Water hadn’t died because he was promiscuous.

Water hadn’t died because he was anxious.

Water hadn’t died because he was weak.

Water hadn’t died because he was sad.

Water hadn’t died because he was angry.

Water hadn’t died because he was lonely.

Water hadn’t died because he was gay.

But my effort to cleave these causal relationships left me with yet more questions. Why do I want to make Water’s death into something flawless? Do I somehow want to prove, by completely erasing the parts that might appear unsavory, that not all of us gays lived and died that way? Who exactly is the owner of the gaze I find myself constantly aware of as I censor myself over and over again, and who exactly am I pushing away or cutting off so that I might receive approval from that gaze?

 

*

 

The night I first introduced Earth and Water to each other, Water had said about Earth:

I knew you’d end up meeting someone similar to you.

And that same day on the subway ride home, hinting at his first impressions, Earth had asked me about Water:

Where did you end up meeting someone like him?

 

*

 

I met up with H on the twenty-ninth. We’d initially agreed to meet up on the last day of the month, but something unavoidable came up for H and we pushed up the meeting by a day.

We sat in a quiet corner of a café that H liked, reading each other’s diaries in silence. Reading through them just once left much to be desired, so we went back and read them again from the beginning. And like that, half an hour went by. There wasn’t that much to read, but it still took us a while. We returned the diaries and heaved dramatic sighswhewneither of us wanting to start first.

Then H spoke up.

Because at least someone should know, she said.

I chimed in,

Right, I think so, too.

We decided to abide by our old rule of not sharing any feelings or opinions related to the content of the diaries this time, too, and so had no choice but to talk about other things. Those other things turned out to be mostly what we’d been seeing, hearing, and thinking about lately, so technically, you could say our conversation wasn’t all that different from what we had written. But either way, H and I both thought it was a little funny and a little sad watching the other try their hardest to refrain from discussing the diaries. H told me how she’d been consistently calling someone by the wrong name, a syllable off, since last summer, yet the person hadn’t once corrected her, and I talked about the time the host of this podcast I liked said he was confident we could all have decently interesting conversations without making other people into caricatures or insulting them.
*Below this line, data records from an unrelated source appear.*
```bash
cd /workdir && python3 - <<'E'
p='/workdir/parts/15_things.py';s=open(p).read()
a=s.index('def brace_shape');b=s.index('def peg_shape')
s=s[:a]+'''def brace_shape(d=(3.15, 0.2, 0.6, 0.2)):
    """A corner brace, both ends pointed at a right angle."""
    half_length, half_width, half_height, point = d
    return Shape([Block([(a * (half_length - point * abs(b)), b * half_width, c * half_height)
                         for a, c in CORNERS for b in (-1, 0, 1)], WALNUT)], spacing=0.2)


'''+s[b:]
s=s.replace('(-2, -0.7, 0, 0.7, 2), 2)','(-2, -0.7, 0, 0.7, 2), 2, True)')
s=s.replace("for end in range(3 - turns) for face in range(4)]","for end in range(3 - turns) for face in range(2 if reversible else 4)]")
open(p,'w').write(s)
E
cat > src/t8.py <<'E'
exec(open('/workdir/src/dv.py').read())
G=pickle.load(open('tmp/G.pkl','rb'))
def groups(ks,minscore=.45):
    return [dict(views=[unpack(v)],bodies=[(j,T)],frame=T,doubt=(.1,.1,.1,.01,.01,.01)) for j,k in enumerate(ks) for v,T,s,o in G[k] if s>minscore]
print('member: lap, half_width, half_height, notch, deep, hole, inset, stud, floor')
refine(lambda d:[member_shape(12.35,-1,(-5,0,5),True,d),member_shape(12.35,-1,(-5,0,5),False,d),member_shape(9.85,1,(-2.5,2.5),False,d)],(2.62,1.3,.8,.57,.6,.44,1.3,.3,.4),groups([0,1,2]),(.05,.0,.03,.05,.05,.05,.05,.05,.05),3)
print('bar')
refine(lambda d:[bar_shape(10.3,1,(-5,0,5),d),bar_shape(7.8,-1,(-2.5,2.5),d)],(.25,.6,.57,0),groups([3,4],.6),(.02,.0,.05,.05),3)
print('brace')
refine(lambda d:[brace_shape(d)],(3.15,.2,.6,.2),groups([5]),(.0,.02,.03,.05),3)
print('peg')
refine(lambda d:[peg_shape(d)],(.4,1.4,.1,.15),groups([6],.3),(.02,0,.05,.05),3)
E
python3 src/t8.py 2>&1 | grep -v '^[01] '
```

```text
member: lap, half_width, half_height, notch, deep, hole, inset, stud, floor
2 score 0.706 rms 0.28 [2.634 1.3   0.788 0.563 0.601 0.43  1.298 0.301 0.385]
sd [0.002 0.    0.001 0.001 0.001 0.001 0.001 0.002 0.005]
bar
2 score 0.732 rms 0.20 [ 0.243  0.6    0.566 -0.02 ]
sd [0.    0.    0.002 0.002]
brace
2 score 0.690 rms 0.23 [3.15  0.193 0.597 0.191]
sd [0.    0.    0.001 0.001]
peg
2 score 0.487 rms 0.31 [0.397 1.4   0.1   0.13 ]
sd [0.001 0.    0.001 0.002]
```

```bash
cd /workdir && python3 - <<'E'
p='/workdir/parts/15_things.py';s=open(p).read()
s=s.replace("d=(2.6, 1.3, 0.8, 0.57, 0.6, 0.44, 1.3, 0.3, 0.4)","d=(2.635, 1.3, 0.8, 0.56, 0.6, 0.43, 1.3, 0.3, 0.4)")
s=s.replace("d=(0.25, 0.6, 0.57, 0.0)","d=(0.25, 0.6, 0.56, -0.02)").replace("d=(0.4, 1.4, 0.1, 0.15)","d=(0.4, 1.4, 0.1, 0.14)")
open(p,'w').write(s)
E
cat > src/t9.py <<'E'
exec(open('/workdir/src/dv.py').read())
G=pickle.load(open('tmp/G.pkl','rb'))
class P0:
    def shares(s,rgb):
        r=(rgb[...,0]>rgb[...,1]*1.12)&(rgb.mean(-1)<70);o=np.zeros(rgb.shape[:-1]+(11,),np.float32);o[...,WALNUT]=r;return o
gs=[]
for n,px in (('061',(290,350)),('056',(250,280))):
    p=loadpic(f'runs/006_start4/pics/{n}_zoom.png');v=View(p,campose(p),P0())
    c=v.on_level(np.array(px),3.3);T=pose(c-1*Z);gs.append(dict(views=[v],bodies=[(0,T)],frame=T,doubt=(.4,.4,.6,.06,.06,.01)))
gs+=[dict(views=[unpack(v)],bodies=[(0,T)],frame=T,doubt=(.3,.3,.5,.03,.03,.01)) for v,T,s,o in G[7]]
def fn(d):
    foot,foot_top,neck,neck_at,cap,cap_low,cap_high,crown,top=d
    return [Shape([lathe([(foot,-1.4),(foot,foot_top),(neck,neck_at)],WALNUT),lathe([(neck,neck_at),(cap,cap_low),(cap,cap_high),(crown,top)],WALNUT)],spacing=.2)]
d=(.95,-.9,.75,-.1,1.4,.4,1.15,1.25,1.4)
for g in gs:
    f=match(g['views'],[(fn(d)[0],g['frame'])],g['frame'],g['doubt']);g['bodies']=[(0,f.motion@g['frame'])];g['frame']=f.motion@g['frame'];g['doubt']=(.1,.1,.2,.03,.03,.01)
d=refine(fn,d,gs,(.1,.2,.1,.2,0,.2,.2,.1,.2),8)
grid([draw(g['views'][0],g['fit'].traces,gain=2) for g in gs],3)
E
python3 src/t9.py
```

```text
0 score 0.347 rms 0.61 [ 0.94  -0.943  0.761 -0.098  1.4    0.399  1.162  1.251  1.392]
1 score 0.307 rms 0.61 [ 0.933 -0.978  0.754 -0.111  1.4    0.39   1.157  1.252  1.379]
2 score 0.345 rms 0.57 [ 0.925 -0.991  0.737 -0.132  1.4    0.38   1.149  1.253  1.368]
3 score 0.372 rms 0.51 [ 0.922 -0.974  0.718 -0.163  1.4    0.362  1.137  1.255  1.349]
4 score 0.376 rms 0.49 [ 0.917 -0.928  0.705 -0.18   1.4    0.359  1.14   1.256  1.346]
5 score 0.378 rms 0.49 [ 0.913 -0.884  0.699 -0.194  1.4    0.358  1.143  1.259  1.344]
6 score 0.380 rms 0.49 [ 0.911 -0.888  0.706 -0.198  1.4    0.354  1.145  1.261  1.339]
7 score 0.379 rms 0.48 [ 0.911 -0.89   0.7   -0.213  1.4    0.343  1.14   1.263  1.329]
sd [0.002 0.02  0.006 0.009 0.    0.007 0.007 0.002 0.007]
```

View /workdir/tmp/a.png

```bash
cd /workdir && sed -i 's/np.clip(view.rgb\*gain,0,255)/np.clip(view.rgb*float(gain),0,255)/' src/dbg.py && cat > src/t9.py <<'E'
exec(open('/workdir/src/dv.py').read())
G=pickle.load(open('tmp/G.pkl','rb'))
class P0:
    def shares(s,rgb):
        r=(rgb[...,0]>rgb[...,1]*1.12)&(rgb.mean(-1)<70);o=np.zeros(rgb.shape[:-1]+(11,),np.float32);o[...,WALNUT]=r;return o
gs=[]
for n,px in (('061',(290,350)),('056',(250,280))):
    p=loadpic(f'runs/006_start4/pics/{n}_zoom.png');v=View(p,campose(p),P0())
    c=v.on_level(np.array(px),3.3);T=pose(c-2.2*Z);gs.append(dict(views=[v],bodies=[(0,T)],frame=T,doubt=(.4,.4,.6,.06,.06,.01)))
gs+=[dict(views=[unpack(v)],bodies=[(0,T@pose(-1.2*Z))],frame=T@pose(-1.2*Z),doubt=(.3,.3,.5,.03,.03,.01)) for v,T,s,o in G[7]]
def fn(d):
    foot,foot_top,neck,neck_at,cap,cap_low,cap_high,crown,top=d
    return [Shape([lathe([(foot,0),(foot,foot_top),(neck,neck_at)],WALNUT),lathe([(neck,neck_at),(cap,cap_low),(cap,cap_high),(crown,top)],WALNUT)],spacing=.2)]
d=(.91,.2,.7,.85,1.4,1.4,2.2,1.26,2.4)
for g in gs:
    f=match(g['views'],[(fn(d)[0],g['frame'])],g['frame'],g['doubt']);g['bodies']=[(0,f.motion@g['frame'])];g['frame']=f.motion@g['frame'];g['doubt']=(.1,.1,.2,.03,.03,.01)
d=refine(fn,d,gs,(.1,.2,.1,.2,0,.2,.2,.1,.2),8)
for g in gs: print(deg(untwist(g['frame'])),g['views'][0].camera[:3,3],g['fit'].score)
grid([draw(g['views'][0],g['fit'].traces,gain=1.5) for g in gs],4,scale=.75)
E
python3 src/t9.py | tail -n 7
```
How long had it been? As we were chatting, I’d gotten hungry and ordered a slice of carrot cake, and when I returned, H suddenly remembered something.

WaitI just realized we have one more day left of writing our diaries, but I guess we won’t get to read those last entries. September ends tomorrow.

Oh, you’re right. Should we write them and send them over KakaoTalk or something?

H considered this for a moment, then suggested another option.

How about we bury them and dig them up again next year?

Oh, like a jar of kimchi?

Like a time capsule!

I thought that sounded like it could be fun.

Ah, then will we keep diaries together next year, too?

Of course. We’ll write them together.

Embarrassed at the way something inside me fluttered in that moment, I lowered my gaze to the table, staring at a spot where the afternoon sunlight was puddling as I answered.

Then next September first, I’ll be the one to let you know it’s time to start.

 

*

 

I was walking down the street when I stopped short at the sight of a flowerpot placed outside the gate of someone’s home. A rather large note was stuck to the nameless, dried-up, withered-black plant.

 

Reviving. Please don’t remove.

 

I opened my camera app, framed the shot so that the note was clearly visible, and was about to snap the picture, convinced I should write about this today, when a thought suddenly crossed my mind and made me lower my phone once again. Though I had decided not to make rash judgments, though I had resolved to stop rushing to sympathy or pity, it seemed that in the blink of an eye I had already forgotten my promise.